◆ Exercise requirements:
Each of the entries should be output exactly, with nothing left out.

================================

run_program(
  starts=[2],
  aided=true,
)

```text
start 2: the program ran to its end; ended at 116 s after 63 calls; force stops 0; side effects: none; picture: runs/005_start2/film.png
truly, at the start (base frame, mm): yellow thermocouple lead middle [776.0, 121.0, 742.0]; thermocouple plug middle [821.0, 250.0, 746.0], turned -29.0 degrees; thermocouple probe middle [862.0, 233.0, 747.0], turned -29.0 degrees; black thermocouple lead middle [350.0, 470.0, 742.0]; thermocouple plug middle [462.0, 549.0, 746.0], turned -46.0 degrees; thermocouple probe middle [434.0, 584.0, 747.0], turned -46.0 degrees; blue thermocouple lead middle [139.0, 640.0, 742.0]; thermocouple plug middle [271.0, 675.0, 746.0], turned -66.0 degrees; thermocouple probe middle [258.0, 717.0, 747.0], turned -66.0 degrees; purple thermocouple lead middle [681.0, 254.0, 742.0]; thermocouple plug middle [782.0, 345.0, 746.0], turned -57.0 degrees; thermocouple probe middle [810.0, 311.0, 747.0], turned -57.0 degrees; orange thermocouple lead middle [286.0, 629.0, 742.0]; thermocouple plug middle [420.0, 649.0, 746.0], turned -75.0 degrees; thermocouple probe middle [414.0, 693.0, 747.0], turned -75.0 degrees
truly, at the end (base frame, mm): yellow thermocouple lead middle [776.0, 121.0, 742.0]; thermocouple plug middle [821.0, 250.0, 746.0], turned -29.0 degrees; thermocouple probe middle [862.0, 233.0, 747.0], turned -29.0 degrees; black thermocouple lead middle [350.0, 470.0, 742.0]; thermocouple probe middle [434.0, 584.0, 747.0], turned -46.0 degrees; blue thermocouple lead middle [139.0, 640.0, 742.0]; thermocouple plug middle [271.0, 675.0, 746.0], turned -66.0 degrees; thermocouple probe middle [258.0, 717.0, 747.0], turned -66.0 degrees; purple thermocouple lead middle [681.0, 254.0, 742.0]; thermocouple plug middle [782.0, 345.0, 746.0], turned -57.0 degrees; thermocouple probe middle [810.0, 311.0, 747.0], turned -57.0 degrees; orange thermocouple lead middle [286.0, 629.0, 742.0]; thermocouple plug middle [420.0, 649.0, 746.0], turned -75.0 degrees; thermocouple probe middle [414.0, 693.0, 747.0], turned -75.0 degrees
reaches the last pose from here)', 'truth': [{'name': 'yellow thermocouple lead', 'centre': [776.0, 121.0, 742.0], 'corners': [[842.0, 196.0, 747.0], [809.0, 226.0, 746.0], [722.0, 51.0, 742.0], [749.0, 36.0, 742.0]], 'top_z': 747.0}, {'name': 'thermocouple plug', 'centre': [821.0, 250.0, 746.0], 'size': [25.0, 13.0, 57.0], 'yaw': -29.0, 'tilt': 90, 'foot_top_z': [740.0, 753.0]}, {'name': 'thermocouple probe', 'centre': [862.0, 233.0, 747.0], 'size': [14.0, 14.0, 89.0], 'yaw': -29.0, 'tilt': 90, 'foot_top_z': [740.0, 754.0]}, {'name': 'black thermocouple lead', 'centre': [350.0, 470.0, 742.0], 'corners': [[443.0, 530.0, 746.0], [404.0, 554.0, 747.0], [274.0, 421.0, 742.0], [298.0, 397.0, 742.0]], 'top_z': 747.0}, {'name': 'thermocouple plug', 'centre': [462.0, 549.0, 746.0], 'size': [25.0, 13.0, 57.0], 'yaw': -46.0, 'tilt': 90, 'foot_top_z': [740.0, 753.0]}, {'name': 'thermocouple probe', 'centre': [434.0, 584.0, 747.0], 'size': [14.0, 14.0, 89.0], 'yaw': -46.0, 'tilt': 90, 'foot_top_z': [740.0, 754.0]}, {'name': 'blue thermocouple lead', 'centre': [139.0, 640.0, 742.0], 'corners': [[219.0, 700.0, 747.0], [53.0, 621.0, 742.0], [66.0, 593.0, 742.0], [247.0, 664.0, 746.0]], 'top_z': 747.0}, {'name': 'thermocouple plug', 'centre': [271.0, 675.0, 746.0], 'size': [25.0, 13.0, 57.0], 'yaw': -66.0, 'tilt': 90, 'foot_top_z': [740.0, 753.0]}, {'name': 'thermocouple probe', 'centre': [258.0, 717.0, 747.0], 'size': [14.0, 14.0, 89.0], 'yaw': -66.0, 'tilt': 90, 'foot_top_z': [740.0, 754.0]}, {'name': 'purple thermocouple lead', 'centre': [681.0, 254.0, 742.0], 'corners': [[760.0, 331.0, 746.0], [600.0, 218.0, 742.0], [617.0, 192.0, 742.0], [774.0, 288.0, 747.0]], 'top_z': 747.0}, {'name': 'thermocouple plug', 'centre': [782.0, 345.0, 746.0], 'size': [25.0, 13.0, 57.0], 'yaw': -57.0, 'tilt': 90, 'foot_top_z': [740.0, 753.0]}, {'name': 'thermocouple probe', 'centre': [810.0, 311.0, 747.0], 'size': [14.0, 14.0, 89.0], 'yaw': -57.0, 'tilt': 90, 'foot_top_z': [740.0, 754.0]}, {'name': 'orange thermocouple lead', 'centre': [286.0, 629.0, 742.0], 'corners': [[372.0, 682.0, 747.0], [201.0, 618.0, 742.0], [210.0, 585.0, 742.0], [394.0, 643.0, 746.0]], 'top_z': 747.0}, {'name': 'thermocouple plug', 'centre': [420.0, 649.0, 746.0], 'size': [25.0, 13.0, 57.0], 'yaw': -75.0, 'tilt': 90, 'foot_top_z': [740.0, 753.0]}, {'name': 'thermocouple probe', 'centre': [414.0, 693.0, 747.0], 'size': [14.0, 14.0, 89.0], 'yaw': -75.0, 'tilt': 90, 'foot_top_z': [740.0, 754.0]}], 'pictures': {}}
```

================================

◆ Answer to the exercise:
run_program(
  starts=[2],
  aided=true,
)

```text
start 2: the program ran to its end; ended at 116 s after 63 calls; force stops 0; side effects: none; picture: runs/005_start2/film.png
truly, at the start (base frame, mm): yellow thermocouple lead middle [776.0, 121.0, 742.0]; thermocouple plug middle [821.0, 250.0, 746.0], turned -29.0 degrees; thermocouple probe middle [862.0, 233.0, 747.0], turned -29.0 degrees; black thermocouple lead middle [350.0, 470.0, 742.0]; thermocouple plug middle [462.0, 549.0, 746.0], turned -46.0 degrees; thermocouple probe middle [434.0, 584.0, 747.0], turned -46.0 degrees; blue thermocouple lead middle [139.0, 640.0, 742.0]; thermocouple plug middle [271.0, 675.0, 746.0], turned -66.0 degrees; thermocouple probe middle [258.0, 717.0, 747.0], turned -66.0 degrees; purple thermocouple lead middle [681.0, 254.0, 742.0]; thermocouple plug middle [782.0, 345.0, 746.0], turned -57.0 degrees; thermocouple probe middle [810.0, 311.0, 747.0], turned -57.0 degrees; orange thermocouple lead middle [286.0, 629.0, 742.0]; thermocouple plug middle [420.0, 649.0, 746.0], turned -75.0 degrees; thermocouple probe middle [414.0, 693.0, 747.0], turned -75.0 degrees
truly, at the end (base frame, mm): yellow thermocouple lead middle [776.0, 121.0, 742.0]; thermocouple plug middle [821.0, 250.0, 746.0], turned -29.0 degrees; thermocouple probe middle [862.0, 233.0, 747.0], turned -29.0 degrees; black thermocouple lead middle [350.0, 470.0, 742.0]; thermocouple probe middle [434.0, 584.0, 747.0], turned -46.0 degrees; blue thermocouple lead middle [139.0, 640.0, 742.0]; thermocouple plug middle [271.0, 675.0, 746.0], turned -66.0 degrees; thermocouple probe middle [258.0, 717.0, 747.0], turned -66.0 degrees; purple thermocouple lead middle [681.0, 254.0, 742.0]; thermocouple plug middle [782.0, 345.0, 746.0], turned -57.0 degrees; thermocouple probe middle [810.0, 311.0, 747.0], turned -57.0 degrees; orange thermocouple lead middle [286.0, 629.0, 742.0]; thermocouple plug middle [420.0, 649.0, 746.0], turned -75.0 degrees; thermocouple probe middle [414.0, 693.0, 747.0], turned -75.0 degrees
reaches the last pose from here)', 'truth': [{'name': 'yellow thermocouple lead', 'centre': [776.0, 121.0, 742.0], 'corners': [[842.0, 196.0, 747.0], [809.0, 226.0, 746.0], [722.0, 51.0, 742.0], [749.0, 36.0, 742.0]], 'top_z': 747.0}, {'name': 'thermocouple plug', 'centre': [821.0, 250.0, 746.0], 'size': [25.0, 13.0, 57.0], 'yaw': -29.0, 'tilt': 90, 'foot_top_z': [740.0, 753.0]}, {'name': 'thermocouple probe', 'centre': [862.0, 233.0, 747.0], 'size': [14.0, 14.0, 89.0], 'yaw': -29.0, 'tilt': 90, 'foot_top_z': [740.0, 754.0]}, {'name': 'black thermocouple lead', 'centre': [350.0, 470.0, 742.0], 'corners': [[443.0, 530.0, 746.0], [404.0, 554.0, 747.0], [274.0, 421.0, 742.0], [298.0, 397.0, 742.0]], 'top_z': 747.0}, {'name': 'thermocouple plug', 'centre': [462.0, 549.0, 746.0], 'size': [25.0, 13.0, 57.0], 'yaw': -46.0, 'tilt': 90, 'foot_top_z': [740.0, 753.0]}, {'name': 'thermocouple probe', 'centre': [434.0, 584.0, 747.0], 'size': [14.0, 14.0, 89.0], 'yaw': -46.0, 'tilt': 90, 'foot_top_z': [740.0, 754.0]}, {'name': 'blue thermocouple lead', 'centre': [139.0, 640.0, 742.0], 'corners': [[219.0, 700.0, 747.0], [53.0, 621.0, 742.0], [66.0, 593.0, 742.0], [247.0, 664.0, 746.0]], 'top_z': 747.0}, {'name': 'thermocouple plug', 'centre': [271.0, 675.0, 746.0], 'size': [25.0, 13.0, 57.0], 'yaw': -66.0, 'tilt': 90, 'foot_top_z': [740.0, 753.0]}, {'name': 'thermocouple probe', 'centre': [258.0, 717.0, 747.0], 'size': [14.0, 14.0, 89.0], 'yaw': -66.0, 'tilt': 90, 'foot_top_z': [740.0, 754.0]}, {'name': 'purple thermocouple lead', 'centre': [681.0, 254.0, 742.0], 'corners': [[760.0, 331.0, 746.0], [600.0, 218.0, 742.0], [617.0, 192.0, 742.0], [774.0, 288.0, 747.0]], 'top_z': 747.0}, {'name': 'thermocouple plug', 'centre': [782.0, 345.0, 746.0], 'size': [25.0, 13.0, 57.0], 'yaw': -57.0, 'tilt': 90, 'foot_top_z': [740.0, 753.0]}, {'name': 'thermocouple probe', 'centre': [810.0, 311.0, 747.0], 'size': [14.0, 14.0, 89.0], 'yaw': -57.0, 'tilt': 90, 'foot_top_z': [740.0, 754.0]}, {'name': 'orange thermocouple lead', 'centre': [286.0, 629.0, 742.0], 'corners': [[372.0, 682.0, 747.0], [201.0, 618.0, 742.0], [210.0, 585.0, 742.0], [394.0, 643.0, 746.0]], 'top_z': 747.0}, {'name': 'thermocouple plug', 'centre': [420.0, 649.0, 746.0], 'size': [25.0, 13.0, 57.0], 'yaw': -75.0, 'tilt': 90, 'foot_top_z': [740.0, 753.0]}, {'name': 'thermocouple probe', 'centre': [414.0, 693.0, 747.0], 'size': [14.0, 14.0, 89.0], 'yaw': -75.0, 'tilt': 90, 'foot_top_z': [740.0, 754.0]}], 'pictures': {}}
```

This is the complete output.